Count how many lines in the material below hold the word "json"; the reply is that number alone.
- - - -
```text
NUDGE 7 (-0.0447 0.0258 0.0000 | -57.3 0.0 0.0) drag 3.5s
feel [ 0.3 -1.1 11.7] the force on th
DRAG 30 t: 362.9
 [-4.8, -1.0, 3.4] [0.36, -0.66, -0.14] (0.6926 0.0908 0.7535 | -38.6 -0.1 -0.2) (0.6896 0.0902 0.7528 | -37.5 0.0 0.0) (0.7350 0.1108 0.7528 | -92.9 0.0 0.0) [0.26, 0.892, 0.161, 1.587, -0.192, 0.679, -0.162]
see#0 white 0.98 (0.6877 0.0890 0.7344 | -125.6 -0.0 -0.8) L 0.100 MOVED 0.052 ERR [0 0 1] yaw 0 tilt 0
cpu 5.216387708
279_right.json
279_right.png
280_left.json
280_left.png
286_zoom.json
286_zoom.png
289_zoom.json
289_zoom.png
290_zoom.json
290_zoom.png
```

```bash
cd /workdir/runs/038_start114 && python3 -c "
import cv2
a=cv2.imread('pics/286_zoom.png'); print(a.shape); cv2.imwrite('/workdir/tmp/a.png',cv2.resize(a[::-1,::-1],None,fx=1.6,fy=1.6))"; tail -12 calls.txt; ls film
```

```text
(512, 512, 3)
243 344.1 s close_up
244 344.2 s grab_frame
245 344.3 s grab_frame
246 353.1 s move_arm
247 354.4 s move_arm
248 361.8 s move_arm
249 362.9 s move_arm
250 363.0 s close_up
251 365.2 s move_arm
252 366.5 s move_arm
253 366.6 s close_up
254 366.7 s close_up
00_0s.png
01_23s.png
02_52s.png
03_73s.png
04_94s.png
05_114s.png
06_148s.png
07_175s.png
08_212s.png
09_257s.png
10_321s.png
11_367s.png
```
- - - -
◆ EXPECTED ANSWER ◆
5